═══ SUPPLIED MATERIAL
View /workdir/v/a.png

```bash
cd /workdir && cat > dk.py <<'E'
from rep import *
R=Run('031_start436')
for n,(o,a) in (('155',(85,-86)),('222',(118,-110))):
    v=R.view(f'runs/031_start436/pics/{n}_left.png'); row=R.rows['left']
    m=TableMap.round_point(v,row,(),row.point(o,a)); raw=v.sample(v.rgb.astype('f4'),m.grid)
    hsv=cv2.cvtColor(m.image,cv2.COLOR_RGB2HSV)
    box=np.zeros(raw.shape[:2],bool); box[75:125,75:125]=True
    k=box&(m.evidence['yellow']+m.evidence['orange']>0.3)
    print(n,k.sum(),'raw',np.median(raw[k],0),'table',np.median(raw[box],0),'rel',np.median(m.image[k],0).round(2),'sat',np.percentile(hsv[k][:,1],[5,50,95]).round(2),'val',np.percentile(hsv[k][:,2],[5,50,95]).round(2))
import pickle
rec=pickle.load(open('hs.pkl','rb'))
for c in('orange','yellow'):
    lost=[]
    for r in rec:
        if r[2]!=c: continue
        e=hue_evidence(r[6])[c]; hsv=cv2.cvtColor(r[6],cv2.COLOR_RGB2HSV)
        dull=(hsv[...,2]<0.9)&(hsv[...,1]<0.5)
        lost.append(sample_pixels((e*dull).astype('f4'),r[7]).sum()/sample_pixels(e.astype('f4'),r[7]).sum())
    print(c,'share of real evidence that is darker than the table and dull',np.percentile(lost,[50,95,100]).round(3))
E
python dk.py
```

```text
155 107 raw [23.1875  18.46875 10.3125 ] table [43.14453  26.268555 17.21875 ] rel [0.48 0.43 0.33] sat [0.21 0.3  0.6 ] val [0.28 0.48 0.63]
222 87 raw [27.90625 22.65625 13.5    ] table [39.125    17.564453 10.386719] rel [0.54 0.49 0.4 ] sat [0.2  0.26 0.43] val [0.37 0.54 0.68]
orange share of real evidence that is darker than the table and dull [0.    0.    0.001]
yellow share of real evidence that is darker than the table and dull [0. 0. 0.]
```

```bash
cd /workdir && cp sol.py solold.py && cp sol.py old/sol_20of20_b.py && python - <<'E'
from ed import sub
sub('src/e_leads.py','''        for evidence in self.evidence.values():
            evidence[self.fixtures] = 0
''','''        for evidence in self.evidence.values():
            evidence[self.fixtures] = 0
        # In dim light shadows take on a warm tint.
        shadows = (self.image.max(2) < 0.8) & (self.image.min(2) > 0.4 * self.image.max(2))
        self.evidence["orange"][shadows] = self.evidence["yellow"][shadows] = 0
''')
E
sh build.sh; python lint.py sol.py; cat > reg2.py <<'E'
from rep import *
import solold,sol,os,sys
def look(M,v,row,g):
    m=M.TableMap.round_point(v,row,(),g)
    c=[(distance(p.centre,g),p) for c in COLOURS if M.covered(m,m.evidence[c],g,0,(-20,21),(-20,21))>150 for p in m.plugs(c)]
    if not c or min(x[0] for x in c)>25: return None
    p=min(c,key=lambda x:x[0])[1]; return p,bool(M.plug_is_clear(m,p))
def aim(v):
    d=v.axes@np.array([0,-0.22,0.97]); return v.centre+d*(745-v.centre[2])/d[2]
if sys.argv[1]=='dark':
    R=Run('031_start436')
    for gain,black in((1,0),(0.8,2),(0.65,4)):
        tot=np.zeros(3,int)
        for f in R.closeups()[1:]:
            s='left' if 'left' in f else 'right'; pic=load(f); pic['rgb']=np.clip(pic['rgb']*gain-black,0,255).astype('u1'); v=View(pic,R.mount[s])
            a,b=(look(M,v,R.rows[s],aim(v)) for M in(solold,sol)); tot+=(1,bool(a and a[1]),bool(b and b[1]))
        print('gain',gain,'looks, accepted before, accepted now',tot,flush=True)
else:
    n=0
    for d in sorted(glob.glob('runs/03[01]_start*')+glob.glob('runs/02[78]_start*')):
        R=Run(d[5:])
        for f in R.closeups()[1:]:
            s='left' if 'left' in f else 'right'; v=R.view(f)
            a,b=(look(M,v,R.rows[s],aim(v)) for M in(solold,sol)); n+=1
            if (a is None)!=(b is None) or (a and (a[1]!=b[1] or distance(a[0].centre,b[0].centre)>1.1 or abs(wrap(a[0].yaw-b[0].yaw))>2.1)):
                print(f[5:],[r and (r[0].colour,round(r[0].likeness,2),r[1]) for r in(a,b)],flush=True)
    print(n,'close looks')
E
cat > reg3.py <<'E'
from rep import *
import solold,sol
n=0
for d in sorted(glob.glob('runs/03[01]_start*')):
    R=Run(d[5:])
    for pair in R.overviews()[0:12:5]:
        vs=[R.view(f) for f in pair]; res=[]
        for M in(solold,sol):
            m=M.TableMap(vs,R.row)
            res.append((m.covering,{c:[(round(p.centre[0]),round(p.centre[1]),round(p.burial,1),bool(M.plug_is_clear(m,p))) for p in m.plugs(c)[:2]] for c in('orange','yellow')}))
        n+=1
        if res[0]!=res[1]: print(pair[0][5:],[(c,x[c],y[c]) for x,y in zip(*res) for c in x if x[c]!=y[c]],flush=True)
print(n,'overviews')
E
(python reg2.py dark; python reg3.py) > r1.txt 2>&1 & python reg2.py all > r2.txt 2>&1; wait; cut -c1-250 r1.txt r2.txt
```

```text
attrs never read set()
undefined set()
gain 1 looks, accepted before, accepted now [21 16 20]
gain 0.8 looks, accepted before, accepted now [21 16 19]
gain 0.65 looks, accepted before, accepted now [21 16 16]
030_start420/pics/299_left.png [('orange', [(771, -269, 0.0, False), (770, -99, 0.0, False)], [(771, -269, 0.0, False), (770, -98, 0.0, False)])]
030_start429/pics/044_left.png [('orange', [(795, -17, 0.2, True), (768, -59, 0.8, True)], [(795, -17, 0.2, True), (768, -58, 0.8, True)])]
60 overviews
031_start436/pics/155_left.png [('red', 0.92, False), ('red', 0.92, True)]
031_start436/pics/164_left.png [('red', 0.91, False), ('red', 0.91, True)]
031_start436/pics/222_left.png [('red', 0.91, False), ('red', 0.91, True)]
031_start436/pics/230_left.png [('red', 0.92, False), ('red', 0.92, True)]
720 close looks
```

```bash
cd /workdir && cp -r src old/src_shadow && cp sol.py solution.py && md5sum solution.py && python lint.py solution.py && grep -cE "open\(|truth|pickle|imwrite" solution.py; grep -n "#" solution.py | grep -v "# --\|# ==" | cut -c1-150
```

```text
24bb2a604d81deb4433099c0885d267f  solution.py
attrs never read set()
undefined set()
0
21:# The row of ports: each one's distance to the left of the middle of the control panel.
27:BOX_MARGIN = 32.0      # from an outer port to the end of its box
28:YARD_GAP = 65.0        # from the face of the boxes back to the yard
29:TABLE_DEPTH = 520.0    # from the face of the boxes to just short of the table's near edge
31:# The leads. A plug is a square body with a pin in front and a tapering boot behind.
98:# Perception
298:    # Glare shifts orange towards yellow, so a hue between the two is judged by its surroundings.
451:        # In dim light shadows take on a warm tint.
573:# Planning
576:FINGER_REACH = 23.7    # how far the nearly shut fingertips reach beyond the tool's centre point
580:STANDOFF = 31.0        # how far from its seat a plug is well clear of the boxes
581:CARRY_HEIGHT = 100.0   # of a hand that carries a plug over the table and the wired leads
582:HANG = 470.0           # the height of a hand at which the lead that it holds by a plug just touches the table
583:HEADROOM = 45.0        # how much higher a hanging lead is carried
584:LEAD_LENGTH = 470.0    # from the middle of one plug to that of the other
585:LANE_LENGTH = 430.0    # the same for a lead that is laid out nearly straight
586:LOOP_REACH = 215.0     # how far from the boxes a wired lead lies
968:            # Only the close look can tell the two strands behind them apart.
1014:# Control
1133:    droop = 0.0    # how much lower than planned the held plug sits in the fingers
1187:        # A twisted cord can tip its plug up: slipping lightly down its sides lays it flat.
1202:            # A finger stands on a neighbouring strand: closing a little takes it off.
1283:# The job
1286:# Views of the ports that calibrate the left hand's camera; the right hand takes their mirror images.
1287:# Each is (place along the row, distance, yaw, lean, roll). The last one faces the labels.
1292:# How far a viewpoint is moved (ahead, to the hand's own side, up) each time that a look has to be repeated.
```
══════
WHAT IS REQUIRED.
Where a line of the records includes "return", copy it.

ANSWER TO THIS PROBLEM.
    if not c or min(x[0] for x in c)>25: return None
    p=min(c,key=lambda x:x[0])[1]; return p,bool(M.plug_is_clear(m,p))
    d=v.axes@np.array([0,-0.22,0.97]); return v.centre+d*(745-v.centre[2])/d[2]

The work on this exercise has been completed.